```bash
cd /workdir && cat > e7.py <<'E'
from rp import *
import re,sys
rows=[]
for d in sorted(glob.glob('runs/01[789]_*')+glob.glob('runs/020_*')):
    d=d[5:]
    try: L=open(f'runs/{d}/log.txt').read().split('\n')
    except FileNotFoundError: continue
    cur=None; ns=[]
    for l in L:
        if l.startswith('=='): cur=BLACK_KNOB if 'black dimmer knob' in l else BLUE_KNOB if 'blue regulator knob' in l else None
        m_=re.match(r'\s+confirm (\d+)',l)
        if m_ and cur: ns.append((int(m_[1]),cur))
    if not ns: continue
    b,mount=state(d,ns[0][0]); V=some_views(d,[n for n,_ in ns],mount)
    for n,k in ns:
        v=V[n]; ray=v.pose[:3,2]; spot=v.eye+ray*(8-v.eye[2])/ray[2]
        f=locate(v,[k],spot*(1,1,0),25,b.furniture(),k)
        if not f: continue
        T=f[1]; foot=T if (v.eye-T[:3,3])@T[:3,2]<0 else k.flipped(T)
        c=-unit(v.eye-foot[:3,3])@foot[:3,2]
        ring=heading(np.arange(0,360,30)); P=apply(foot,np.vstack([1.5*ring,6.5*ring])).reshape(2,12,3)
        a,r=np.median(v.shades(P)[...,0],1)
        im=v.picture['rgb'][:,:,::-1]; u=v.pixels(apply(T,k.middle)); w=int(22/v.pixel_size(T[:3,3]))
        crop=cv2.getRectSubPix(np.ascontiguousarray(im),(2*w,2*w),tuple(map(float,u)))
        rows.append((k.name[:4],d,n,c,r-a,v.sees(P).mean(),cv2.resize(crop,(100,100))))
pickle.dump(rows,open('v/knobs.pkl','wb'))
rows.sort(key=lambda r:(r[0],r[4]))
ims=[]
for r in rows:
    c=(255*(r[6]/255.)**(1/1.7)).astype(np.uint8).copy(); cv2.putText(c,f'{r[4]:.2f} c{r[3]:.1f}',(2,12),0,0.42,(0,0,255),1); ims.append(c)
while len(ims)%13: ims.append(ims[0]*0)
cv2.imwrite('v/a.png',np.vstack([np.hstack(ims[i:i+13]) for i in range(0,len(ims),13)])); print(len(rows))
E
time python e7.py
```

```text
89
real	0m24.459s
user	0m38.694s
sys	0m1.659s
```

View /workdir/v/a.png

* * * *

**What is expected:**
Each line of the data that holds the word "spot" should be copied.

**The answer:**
        v=V[n]; ray=v.pose[:3,2]; spot=v.eye+ray*(8-v.eye[2])/ray[2]
        f=locate(v,[k],spot*(1,1,0),25,b.furniture(),k)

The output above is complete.